From the results presented, it is evident that the mean deviations of $7.24\%$ of the T-branch height and $8.74\%$ of the punch force predicted by the tensile test are higher than corresponding values of $2.06\%$ and $5.40\%$ obtained by the analytical model for the 5049-O aluminium alloy. For the 6060-O aluminium alloy, the theoretical model presents a larger relative error to the experimental data compared with the tensile test with respect to the bulge height and compressive force. It is worth pointing out that the inverse model produces the smallest fitting gap to the measured bulge height and punch force for two types of tubular materials. One possible reason is that the hydraulic bulge test reproduces similar loading conditions to the tube forming process, and the inverse model based on the incremental theory eliminates excessive assumptions in the classical theoretical model.

5. Conclusion

To evaluate stress-strain characteristics of tubular materials at the large strain range, hydraulic bulging tests under axial compressive force have been performed. An intelligent inverse strategy integrating FE simulations with gradient-based optimization algorithms is proposed to process and analyze the collected T-branch height, punch displacement and axial feeding force during the experiment. The determined material parameters using the inverse scheme based on the novel bulge test are compared with that obtained by the tensile test and a theoretical analysis. The main conclusions can be drawn as follows:

(1) The values of the strength coefficient and hardening exponent of EN AW 5049-O and 6060-O aluminium tubes calculated by the above three methods are different, and the hydraulic bulge test can characterize the mechanical properties of tubular materials in the range of larger strains and reduce the extrapolation of stress-strain data in FE simulations compared with the uniaxial tensile test.

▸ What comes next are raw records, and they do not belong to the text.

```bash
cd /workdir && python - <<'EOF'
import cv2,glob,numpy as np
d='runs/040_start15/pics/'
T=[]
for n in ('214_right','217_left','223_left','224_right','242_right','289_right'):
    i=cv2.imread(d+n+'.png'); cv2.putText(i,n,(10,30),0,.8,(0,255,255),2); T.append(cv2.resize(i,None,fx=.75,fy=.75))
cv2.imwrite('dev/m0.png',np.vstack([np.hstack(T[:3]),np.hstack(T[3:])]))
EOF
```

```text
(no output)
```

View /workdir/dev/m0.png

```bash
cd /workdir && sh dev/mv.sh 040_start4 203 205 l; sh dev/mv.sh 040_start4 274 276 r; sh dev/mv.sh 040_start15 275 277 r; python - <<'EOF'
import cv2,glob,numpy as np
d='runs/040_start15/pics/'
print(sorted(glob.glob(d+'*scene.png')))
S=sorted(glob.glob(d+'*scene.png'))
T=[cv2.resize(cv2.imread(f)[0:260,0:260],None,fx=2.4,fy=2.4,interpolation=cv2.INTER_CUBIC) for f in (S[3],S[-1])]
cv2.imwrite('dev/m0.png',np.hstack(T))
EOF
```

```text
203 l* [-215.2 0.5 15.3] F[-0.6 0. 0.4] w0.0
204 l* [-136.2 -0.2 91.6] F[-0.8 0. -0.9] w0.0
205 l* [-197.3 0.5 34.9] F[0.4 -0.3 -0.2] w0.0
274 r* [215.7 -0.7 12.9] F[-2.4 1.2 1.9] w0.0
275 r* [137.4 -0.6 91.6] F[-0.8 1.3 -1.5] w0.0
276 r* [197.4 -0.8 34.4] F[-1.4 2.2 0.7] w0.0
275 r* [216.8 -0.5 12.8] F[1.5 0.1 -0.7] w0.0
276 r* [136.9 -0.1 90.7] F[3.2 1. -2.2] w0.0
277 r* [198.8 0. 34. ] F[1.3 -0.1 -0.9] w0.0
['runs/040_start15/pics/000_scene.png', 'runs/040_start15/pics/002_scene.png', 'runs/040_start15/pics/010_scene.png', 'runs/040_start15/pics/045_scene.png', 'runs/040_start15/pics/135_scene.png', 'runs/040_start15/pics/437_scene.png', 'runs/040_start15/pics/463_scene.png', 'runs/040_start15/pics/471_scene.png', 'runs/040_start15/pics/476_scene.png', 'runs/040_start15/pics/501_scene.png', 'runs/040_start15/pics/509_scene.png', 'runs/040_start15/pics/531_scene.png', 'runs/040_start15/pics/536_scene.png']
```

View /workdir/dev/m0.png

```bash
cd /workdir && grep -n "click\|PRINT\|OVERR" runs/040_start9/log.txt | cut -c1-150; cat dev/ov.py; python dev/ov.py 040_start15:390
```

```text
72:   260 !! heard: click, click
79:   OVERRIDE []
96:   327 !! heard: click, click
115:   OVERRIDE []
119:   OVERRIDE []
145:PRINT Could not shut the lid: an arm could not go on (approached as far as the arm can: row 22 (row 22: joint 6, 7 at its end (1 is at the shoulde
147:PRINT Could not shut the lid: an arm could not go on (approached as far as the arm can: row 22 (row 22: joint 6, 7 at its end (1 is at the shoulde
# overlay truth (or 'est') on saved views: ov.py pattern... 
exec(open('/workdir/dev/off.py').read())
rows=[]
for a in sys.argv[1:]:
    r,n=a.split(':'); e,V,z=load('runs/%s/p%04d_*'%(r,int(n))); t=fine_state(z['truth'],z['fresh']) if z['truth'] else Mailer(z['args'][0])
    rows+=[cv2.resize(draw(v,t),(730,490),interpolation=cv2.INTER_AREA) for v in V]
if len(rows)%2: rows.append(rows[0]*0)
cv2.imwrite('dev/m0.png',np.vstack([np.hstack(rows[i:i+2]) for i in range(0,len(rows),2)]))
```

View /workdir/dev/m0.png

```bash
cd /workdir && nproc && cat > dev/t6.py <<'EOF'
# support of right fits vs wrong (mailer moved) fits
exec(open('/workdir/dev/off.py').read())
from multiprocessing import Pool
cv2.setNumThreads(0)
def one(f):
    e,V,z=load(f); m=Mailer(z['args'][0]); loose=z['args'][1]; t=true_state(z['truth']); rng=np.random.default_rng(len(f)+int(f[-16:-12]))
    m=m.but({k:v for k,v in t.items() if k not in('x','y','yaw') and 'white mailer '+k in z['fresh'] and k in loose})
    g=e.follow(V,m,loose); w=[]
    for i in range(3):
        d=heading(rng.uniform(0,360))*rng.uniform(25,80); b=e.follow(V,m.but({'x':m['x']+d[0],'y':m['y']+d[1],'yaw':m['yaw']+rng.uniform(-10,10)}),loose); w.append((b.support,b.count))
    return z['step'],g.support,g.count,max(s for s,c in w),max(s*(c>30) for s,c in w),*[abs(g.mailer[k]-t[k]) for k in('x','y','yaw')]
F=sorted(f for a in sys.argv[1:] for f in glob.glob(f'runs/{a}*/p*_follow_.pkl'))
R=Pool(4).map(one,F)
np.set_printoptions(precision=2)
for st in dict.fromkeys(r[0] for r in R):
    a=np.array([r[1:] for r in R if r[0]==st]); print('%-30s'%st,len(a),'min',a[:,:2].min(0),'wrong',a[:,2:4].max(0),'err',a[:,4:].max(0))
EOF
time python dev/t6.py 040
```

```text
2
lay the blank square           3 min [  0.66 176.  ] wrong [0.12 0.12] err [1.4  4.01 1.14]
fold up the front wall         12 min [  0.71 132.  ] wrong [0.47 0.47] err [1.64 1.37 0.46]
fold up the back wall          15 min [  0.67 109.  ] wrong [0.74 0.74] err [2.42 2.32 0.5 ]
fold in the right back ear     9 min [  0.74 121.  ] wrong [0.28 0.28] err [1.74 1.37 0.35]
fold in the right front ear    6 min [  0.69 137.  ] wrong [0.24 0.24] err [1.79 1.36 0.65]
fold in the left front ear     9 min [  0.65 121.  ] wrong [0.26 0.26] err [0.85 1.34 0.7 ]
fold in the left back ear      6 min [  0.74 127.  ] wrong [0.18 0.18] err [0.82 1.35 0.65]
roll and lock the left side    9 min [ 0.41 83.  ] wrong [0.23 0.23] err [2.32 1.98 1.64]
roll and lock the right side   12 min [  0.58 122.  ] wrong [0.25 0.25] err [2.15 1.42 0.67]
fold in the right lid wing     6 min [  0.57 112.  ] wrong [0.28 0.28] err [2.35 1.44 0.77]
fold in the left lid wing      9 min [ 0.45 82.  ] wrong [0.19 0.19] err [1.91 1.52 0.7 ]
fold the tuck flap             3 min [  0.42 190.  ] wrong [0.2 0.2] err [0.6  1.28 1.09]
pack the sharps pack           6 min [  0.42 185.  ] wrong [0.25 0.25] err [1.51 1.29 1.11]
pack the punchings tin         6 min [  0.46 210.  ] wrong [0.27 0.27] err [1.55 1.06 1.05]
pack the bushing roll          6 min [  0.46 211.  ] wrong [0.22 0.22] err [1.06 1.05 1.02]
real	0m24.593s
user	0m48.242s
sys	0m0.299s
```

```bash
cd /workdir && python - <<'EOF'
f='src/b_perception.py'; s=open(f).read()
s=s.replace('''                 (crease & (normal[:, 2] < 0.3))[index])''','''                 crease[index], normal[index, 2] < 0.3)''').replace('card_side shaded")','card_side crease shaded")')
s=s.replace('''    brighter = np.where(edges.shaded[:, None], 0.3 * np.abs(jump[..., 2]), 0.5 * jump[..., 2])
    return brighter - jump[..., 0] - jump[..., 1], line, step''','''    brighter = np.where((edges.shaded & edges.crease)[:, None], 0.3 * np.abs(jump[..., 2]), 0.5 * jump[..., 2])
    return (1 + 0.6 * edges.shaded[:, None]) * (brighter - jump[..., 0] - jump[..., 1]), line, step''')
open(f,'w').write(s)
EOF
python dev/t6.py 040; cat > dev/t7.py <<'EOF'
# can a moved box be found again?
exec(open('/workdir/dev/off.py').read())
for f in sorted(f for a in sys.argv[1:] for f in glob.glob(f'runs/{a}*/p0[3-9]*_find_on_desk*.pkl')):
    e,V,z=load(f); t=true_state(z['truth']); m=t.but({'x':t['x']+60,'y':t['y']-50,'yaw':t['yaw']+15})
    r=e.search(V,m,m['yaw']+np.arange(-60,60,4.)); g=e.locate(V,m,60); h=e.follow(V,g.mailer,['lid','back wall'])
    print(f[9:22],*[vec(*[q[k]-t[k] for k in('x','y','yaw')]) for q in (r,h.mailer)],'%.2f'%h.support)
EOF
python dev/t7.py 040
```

(2) The proposed automatic inverse identification framework can be extended to the tube hydraulic bulge test under axial compressive force, and its capabilities for post-processing experimental resources have been verified by characterizing two different types of thin-walled tubes. The analytical model is a simple method to determine the stress-strain data from the bulge test compared with the complex inverse strategy and can sometimes improve the results accuracy compared with that from the uniaxial tensile test.

(3) Predicted bulge height and axial feeding force from FE simulations using material parameters identified by the inverse modelling technique, analytical model based on the bulge test and uniaxial tensile test are used for comparison with the experimental data. The results show that the inverse model leads to the smallest fitting error between numerical and experimental values, which means the intelligent inverse identification framework is the most accurate post-processing procedure to characterize mechanical properties of tubular materials.

Data availability statement

The raw data required to reproduce these findings can be available from the corresponding author upon reasonable request.

Declaration of competing interest

The authors declare that they have no conflicts of interest in this work.

Biography

Bin Zhang is the Ph.D. fellow at Department of Materials and Production, Aalborg University, Denmark. He is working on the intelligent and automatic optimization of advanced manufacturing processes.